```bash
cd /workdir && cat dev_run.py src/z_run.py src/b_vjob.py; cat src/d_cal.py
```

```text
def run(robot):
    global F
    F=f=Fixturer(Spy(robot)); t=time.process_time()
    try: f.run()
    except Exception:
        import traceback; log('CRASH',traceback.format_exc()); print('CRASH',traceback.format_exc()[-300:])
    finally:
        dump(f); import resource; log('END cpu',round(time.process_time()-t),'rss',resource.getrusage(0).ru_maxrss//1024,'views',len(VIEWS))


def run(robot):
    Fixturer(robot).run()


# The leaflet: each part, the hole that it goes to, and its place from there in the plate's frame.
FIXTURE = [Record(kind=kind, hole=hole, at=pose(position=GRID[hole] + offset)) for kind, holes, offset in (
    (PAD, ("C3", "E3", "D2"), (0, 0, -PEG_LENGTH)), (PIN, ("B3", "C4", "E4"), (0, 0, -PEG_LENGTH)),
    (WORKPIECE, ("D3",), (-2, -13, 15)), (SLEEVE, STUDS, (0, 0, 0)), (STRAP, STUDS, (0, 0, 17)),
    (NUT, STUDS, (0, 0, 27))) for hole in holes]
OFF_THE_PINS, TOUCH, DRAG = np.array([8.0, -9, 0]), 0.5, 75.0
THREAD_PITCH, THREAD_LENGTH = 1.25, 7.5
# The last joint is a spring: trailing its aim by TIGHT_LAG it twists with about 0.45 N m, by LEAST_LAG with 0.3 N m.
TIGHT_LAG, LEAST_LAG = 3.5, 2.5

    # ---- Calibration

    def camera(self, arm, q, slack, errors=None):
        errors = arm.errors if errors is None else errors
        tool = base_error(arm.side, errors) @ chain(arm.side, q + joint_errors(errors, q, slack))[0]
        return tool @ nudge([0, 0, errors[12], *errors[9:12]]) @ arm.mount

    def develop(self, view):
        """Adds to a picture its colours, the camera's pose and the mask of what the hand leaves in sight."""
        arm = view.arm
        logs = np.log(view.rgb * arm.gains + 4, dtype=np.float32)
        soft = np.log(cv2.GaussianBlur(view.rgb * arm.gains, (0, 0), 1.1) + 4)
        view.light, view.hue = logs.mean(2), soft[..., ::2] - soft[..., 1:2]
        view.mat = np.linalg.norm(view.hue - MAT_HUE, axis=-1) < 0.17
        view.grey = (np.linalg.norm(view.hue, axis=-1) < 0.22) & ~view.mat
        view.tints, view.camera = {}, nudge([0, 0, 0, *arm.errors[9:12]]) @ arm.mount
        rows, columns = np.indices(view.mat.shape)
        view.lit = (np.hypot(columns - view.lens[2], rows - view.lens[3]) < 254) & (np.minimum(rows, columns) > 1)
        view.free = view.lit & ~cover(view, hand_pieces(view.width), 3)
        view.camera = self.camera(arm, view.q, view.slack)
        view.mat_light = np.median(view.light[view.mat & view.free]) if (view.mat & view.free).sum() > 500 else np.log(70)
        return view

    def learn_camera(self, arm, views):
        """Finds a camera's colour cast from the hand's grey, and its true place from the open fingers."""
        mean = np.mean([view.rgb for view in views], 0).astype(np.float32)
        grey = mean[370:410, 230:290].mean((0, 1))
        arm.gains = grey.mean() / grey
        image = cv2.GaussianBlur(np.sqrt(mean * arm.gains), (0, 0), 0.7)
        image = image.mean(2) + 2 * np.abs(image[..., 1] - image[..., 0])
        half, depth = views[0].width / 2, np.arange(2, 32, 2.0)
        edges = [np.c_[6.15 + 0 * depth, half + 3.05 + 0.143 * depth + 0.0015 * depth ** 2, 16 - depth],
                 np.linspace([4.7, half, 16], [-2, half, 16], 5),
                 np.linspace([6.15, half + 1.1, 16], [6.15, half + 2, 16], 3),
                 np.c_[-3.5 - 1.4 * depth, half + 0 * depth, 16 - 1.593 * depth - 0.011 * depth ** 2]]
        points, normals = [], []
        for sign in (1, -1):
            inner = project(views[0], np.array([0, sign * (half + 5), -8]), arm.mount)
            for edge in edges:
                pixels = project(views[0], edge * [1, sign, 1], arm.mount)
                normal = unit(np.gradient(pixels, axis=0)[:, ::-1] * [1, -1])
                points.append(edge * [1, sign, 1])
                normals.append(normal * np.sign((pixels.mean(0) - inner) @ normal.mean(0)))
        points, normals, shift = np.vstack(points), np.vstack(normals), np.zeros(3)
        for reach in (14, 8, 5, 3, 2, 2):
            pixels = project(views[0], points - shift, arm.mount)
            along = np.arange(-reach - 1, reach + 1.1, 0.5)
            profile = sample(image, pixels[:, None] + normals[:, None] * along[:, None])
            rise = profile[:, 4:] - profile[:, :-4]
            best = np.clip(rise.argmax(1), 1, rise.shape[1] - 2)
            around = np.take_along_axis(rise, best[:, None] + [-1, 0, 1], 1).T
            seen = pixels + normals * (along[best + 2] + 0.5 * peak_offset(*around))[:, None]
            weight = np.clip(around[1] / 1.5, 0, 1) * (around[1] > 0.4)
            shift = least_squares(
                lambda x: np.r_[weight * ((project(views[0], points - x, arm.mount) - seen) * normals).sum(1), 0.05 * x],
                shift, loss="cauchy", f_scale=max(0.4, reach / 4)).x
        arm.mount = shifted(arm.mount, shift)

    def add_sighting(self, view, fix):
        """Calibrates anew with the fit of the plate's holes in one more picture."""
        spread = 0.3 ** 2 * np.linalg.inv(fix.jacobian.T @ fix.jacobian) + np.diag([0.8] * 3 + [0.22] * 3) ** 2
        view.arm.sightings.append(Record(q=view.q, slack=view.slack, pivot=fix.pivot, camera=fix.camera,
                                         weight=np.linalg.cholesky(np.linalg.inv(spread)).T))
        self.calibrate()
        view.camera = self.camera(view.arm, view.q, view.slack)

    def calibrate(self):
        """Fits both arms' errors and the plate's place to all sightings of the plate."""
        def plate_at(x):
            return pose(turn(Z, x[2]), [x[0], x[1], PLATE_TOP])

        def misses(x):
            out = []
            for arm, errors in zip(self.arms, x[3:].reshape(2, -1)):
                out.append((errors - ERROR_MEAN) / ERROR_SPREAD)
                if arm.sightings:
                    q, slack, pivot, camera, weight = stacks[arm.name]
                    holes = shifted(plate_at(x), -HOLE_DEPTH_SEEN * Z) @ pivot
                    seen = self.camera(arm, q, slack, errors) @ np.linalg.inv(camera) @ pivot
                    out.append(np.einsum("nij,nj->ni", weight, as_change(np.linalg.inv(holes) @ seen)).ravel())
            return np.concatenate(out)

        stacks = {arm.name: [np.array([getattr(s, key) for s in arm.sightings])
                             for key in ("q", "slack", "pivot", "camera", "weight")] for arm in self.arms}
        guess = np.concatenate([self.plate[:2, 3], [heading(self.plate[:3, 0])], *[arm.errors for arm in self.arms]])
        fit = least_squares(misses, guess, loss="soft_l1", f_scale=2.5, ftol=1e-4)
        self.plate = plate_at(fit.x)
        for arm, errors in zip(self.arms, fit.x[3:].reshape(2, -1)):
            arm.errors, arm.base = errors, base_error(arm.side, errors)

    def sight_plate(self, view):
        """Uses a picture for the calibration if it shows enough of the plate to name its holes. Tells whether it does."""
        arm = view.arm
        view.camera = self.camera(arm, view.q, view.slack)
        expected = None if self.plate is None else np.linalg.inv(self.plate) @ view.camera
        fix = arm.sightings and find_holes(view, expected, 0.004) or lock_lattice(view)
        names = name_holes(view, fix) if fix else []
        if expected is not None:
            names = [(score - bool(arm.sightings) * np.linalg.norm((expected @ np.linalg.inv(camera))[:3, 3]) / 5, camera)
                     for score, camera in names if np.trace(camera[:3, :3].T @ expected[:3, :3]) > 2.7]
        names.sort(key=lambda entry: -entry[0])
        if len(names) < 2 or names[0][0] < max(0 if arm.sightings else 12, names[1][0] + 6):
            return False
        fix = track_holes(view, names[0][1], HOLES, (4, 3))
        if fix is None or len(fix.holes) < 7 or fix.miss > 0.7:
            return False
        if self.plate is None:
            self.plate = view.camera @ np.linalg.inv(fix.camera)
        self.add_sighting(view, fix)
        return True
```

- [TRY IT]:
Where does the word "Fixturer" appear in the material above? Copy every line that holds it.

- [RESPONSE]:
    F=f=Fixturer(Spy(robot)); t=time.process_time()
    Fixturer(robot).run()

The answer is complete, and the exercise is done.